Not mine, my mind screamed. These don’t belong to me.

But how could they have been his? Each image—were they memories? Thoughts?

Then I saw more. A boy, the same scanner machine above him flickering and smoking. Yellow. I felt my lips form the words, as if I had been there to say them. I saw a small red-haired girl from across a room much like this one; saw her lift a finger, and the table and laptop in front of her rise several inches from the ground. Blue—again, the man’s voice in my head. A boy holding a pencil between his hands, studying it with a terrifying intensity—the pencil bursting into flames. Red. Cards with pictures and numbers on them held up in front of a child’s face. Green.

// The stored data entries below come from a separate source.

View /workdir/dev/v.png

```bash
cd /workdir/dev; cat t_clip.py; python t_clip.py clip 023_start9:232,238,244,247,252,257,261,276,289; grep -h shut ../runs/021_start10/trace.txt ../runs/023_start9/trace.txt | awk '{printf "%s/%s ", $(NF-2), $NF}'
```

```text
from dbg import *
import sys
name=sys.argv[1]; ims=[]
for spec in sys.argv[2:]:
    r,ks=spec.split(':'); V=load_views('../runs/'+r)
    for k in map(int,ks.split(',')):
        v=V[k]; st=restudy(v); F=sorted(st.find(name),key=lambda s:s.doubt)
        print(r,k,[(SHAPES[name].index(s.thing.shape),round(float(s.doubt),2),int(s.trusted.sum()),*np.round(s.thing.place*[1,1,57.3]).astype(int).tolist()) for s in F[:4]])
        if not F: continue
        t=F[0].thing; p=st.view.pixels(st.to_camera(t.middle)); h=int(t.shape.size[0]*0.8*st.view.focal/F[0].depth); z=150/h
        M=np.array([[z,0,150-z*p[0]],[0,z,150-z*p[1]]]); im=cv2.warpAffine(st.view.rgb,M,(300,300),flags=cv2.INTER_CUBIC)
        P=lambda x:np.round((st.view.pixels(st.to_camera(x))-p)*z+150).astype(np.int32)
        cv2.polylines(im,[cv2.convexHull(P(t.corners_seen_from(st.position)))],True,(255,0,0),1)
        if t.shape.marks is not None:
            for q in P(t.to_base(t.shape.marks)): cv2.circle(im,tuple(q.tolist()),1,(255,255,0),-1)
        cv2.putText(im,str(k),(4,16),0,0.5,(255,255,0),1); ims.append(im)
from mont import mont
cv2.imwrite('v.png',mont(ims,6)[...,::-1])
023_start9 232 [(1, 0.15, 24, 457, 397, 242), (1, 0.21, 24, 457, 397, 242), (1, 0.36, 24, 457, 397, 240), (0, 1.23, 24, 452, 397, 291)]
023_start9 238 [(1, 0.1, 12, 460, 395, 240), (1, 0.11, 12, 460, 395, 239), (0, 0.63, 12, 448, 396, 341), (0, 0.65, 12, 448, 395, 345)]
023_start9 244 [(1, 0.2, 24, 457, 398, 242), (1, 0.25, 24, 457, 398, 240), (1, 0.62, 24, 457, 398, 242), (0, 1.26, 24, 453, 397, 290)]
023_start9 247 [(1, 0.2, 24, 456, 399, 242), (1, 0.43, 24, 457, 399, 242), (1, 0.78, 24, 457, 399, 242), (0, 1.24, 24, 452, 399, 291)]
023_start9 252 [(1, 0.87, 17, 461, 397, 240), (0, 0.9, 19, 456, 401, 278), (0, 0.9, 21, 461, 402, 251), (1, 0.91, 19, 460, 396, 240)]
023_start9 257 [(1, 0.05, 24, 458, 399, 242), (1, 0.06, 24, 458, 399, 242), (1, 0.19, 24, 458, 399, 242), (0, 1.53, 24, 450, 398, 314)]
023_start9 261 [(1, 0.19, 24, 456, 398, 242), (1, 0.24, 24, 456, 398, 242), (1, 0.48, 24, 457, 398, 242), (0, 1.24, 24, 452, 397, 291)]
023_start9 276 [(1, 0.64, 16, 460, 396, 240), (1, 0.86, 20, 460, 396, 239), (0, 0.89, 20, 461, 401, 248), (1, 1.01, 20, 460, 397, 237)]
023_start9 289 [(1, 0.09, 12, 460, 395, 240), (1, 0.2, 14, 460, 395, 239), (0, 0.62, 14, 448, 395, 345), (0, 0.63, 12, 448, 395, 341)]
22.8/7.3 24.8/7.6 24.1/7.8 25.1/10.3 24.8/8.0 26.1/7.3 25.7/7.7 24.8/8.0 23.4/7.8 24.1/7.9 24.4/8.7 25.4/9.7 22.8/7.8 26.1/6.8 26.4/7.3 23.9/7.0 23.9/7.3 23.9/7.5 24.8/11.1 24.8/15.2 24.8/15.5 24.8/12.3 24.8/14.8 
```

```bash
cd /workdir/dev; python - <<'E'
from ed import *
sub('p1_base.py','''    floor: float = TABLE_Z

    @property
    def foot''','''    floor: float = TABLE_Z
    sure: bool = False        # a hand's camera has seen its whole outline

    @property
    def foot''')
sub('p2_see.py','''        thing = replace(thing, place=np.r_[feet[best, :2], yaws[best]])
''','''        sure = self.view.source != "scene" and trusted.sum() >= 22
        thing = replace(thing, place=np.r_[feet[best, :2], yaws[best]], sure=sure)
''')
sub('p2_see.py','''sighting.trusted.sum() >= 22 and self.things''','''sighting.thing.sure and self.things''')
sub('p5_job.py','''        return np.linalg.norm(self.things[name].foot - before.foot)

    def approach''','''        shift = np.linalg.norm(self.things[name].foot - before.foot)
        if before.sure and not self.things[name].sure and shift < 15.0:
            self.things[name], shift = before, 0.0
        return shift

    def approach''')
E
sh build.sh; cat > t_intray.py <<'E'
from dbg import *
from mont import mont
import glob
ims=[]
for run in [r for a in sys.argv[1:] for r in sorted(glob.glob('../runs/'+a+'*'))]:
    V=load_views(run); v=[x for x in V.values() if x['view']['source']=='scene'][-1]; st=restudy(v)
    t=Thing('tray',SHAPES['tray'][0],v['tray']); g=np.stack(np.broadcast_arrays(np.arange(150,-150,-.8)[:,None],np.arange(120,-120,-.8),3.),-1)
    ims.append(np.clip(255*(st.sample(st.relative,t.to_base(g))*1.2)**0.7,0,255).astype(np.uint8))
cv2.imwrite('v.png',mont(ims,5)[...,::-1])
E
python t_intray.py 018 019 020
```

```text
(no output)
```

I squeezed my eyes shut, but I couldn’t pull back from the images that came next—the lines of marching, muzzled monsters. I was standing high above, looking down through rain-spattered glass, but I saw the handcuffs and the chains. I saw everything.

I’m not one of them. Please, please, please…

I fell, dropping to my knees, bracing my hands against the tile, trying to keep from being sick all over myself and the floor. The white coat’s hand still gripped the back of my neck. “I’m Green,” I sobbed, the words half lost to the machine’s buzzing. The light had been bright before, but now it only amplified the pounding behind my eyes. I stared into his blank eyes, willing him to believe me. “I’m Green…please, please…”

But I saw my mother’s face, the smile the boy with the broken mouth had given me, like he had recognized something of himself in me. I knew what I was.

“Green…”

I looked up at the sound of the voice that floated down to me. I stared, and he stared right back, his eyes unfocused. He was mumbling something now, his mouth full of mush, like he was chewing on the words.

“I’m—”

“Green,” he said, shaking his head. His voice sounded stronger. I was still on the floor when he went to shut down the machine, and so shocked when he sat back down at the desk that I actually forgot to cry. But it wasn’t until he picked up the green spray paint and drew that enormous X over the back of the uniform shirt and handed it to me that I remembered to start breathing.